今回コルテオと過ごした『オメーら新婚さんかよ! このままクソマフィアの生き方も復讐も捨てて、兄弟と新しい暮らしでいいだろ!!』と思わず願ってしまう穏やかな日々も、その後の悲劇を引き立てる良いスパイスでした。
『新しい弟』として近づきつつ、ネロの盃は絶対口にしなかったのに、コルテオ相手には優しい表情も見せるしメシも一緒に食うもんな……。
そういうメタ的な仕事だけではなく、一つのカップを分け合い、荒んだ生活を一歩一歩立て直していく生活描写にはしっかり血が通っていて、『こっちで暮らせないかなぁ……』という気持ちをコルテオと共有できる、良いシーンだった。

ずっと『マフィアが嫌い』だったコルテオにとって、『ロウレス・ヘヴン』は兄弟の本懐を遂げさせるために必要な暗黒街のパスポートであり、同時に自分とアヴィリオが『マフィア』であり続ける足かせでもあります。
慎ましくも暖かな日々の果てにコルテオが『ロウレス・ヘヴン』を河に投げ捨てるのは、『マフィア』という生き方に決別する決意であり、全てを水に流し産湯に浸かって真っ当な暮らしに生まれ直したい、切なる願いの顕れでもあります。
なのでみすぼらしい下宿で二人は『酒』を飲まないし、前回見せた荒んだ表情をアヴィリオも引っ込め、幸せだった時代に戻る。
しかし同時にアヴィリオは、『ロウレス・ヘヴン』を後生大事に抱えてシカゴに渡り、ネロの代理人という『マフィア』の仕事を果たしているわけで、最後の最後まで混じり合わない故に、誰よりも兄弟として繋がった二人だったなぁと思います。
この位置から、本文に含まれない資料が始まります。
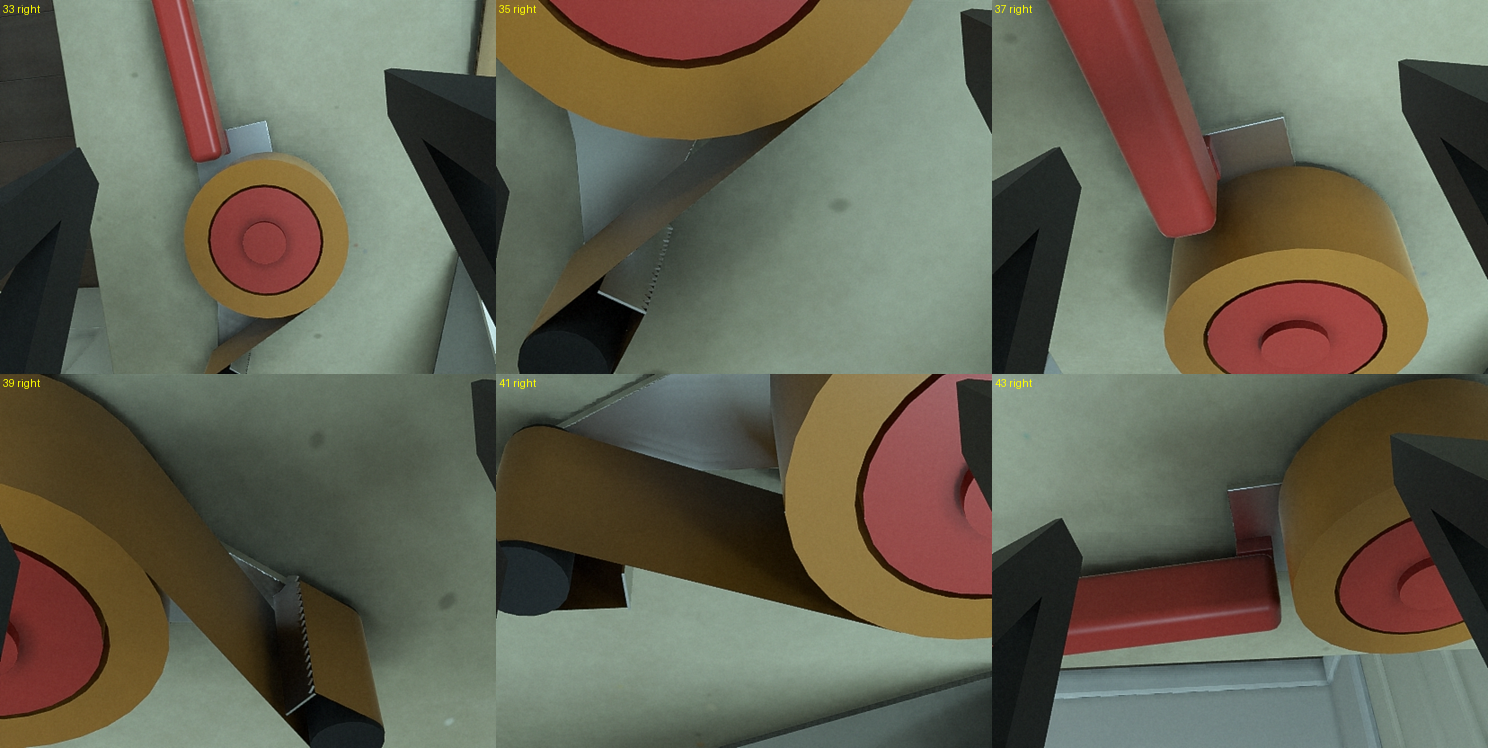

コルテオとの生活はアヴィリオにとって、失ってしまった『家族』の暖かな思い出の残滓であり、もしかしたらそこに戻れるかもしれないという、甘い夢だった。
しかしコルテオが兄弟を護るという強い決意を込め、ロウレスに呼び戻されてしまった結果、その夢を己の手で砕いて、もう後戻りが聞かない復讐の中に己を投げ込む、救いのない道が確定してしまいます。
その無残な道は残忍さだけではなく、復讐の本懐を遂げさせようというコルテオの兄弟愛でも舗装されていて、彼の血を踏みにじることでしか、アヴィリオはもう己ではいられない。
『家族』の温もりを略奪されて復讐鬼になった男が、もう一度温もりを夢見ることで逆に、復讐以外の生き方がもう残っていないことを証明されるのは、無残で鮮明な見せ方だったと思います。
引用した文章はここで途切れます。